Россини улыбнулся на комплимент жены. Остроумна она и мила, и отличная актриса. Если бы не эта дурная страсть к карточной игре и некоторые другие неприятные чёрточки, они могли бы жить душа в душу.

   — Видишь ли, дорогая, ты — певица, ты можешь меня понять. «Моисей», и «Осада» тоже, стоили бы мне гораздо меньше труда, если бы я писал их заново, но в таком случае мне пришлось бы работать над ними как над новыми операми, и тогда я не написал бы их. Лень? Можно ли обвинять в лени человека, создавшего сорок опер за пятнадцать лет? Нет. Просто мне не хочется ставить перед собой слишком сложную задачу.

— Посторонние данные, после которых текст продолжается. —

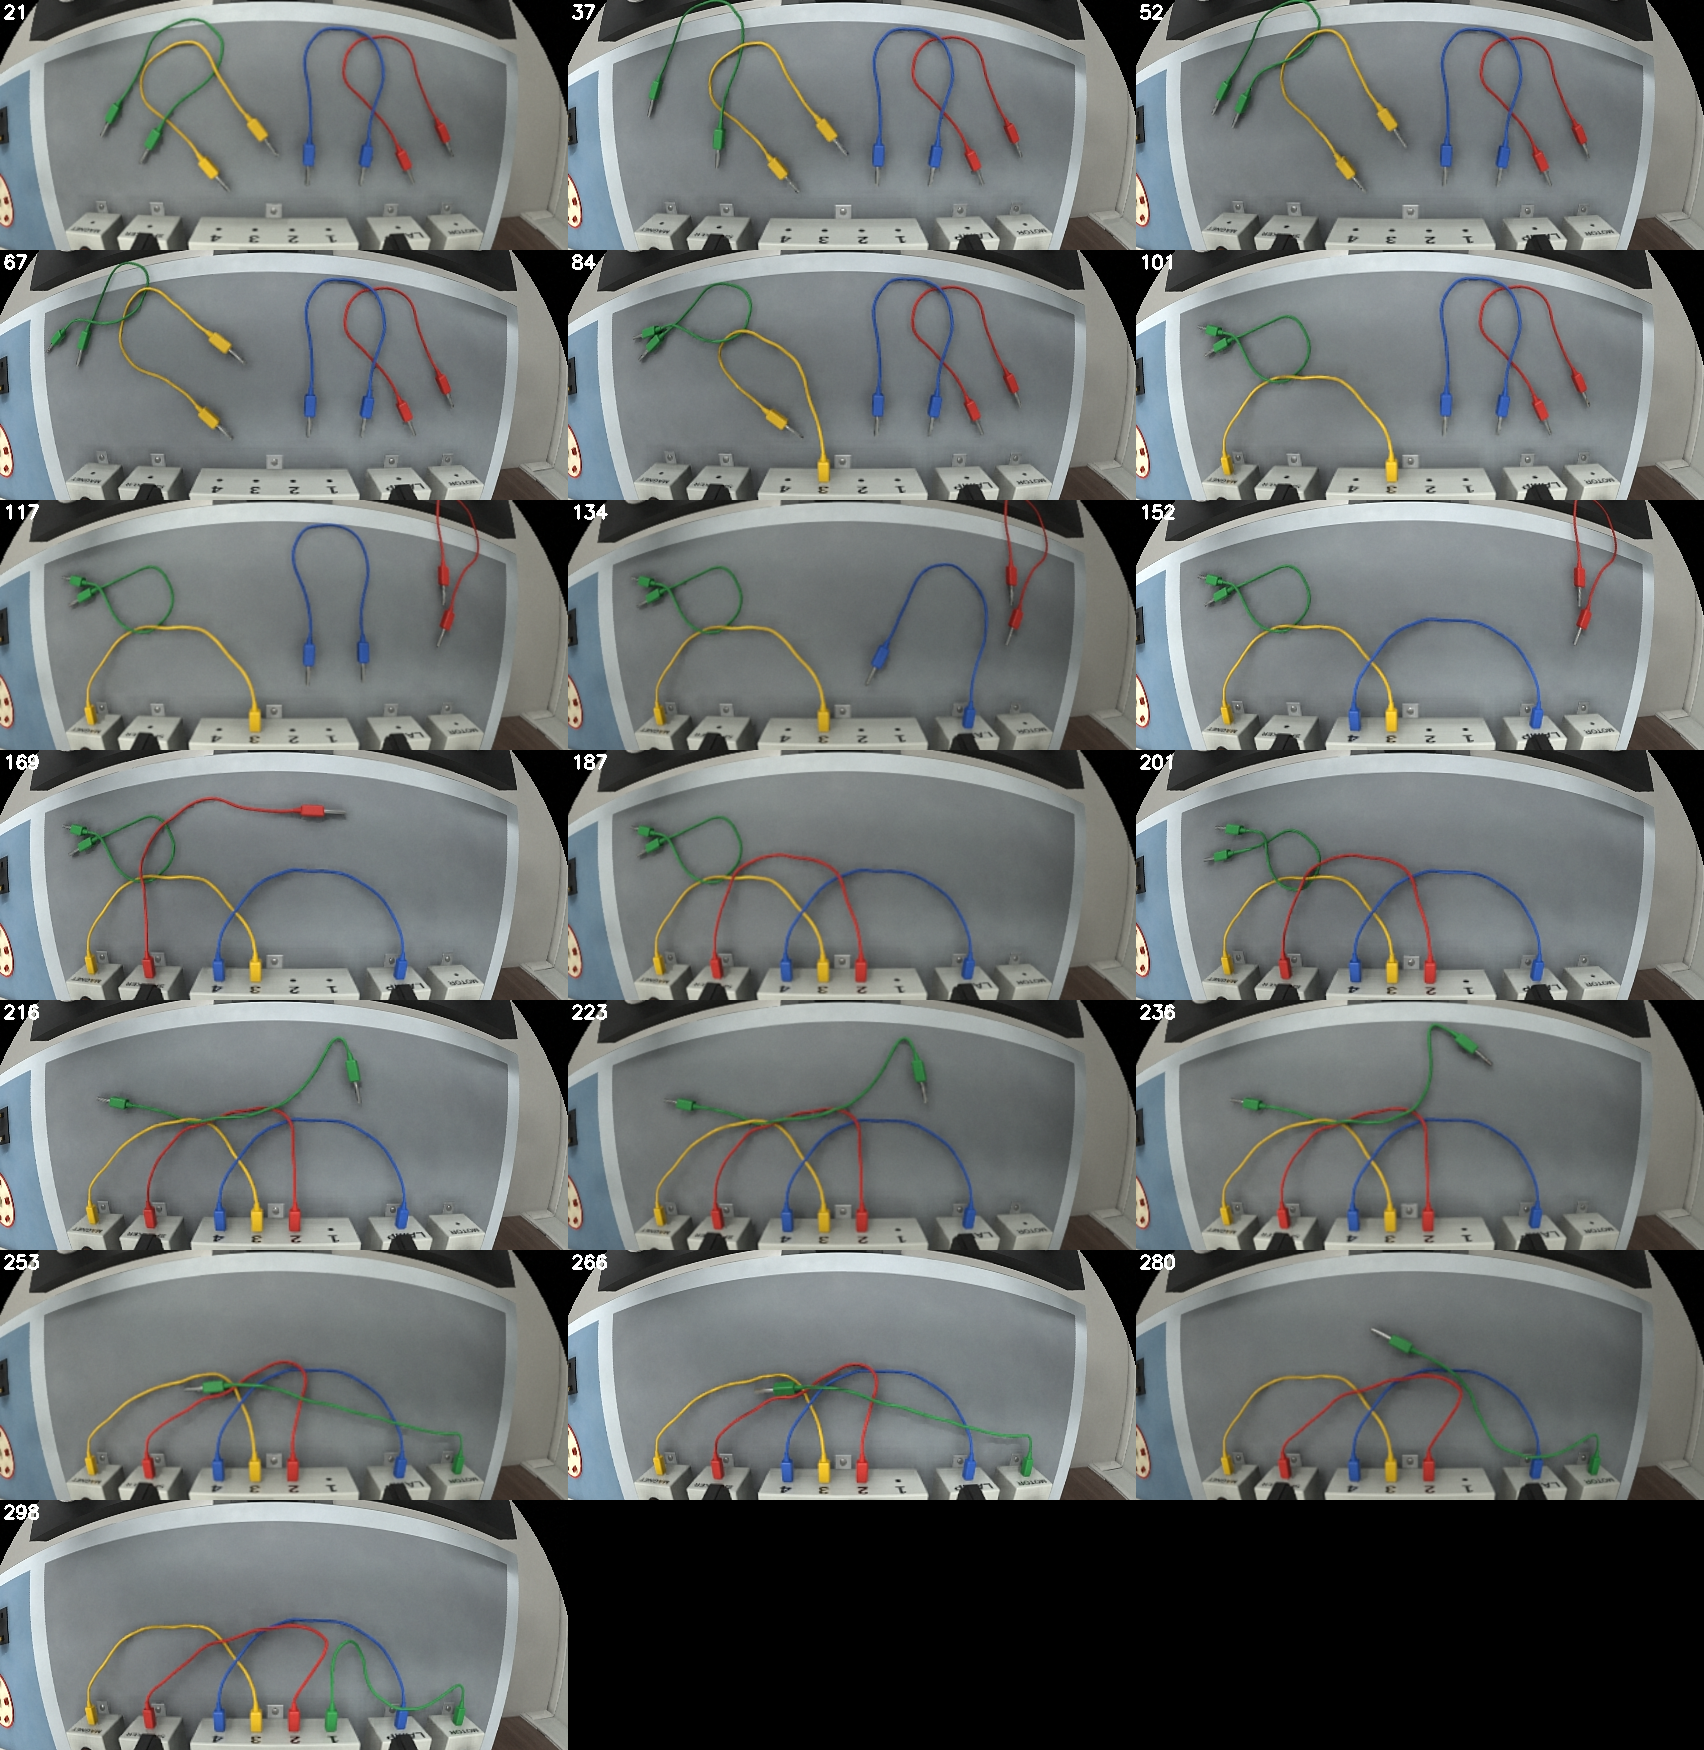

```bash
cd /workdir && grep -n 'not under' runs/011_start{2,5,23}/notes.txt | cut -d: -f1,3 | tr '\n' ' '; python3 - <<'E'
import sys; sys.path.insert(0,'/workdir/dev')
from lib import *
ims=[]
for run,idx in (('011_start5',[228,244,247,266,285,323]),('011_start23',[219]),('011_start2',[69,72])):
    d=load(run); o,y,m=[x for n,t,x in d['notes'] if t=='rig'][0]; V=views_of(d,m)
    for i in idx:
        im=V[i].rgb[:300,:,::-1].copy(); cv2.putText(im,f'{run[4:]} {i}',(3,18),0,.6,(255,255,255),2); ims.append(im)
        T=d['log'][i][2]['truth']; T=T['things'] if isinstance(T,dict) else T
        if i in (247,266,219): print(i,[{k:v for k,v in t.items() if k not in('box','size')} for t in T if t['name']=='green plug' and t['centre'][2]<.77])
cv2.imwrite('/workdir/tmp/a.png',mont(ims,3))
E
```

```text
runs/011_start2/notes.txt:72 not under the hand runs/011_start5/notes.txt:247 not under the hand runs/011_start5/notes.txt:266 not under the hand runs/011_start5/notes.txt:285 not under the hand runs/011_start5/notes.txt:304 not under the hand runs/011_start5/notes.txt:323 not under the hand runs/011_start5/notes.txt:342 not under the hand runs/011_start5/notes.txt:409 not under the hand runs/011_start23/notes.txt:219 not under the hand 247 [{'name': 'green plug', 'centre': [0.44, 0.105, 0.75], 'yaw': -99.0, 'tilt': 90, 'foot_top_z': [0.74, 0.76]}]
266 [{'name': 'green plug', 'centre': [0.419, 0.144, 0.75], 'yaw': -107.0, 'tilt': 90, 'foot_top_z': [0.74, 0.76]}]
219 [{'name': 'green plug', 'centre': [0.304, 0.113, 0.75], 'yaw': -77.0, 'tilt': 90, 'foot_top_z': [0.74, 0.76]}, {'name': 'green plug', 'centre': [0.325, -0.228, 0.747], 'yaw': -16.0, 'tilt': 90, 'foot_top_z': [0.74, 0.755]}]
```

Но стоит мне начать, как я уже несусь во весь опор.

   — Можно узнать, куда же теперь ты понесёшься во весь опор?

   — Теперь, чтобы доставить тебе удовольствие, я думаю написать совершенно новую оперу...

   — О, браво!

   — ...Но в значительной мере использовав музыку из «Путешествия в Реймс», которую уже никто не помнит.

   — И ты хотел бы, чтобы тебя не называли лентяем?

   — Я хотел бы... Я хотел бы... чтобы ты сказала мне, как в наши давние времена: «Джоаккино, любимый мой!»

   — В самом деле? О Джоаккино, любимый мой!

В этот вечер Изабелла не играла в карты. Партнёрам по зелёному столу, когда те пришли вечером к Россини, верный Франческо, слуга Изабеллы, сказал, что господа устали и легли спать.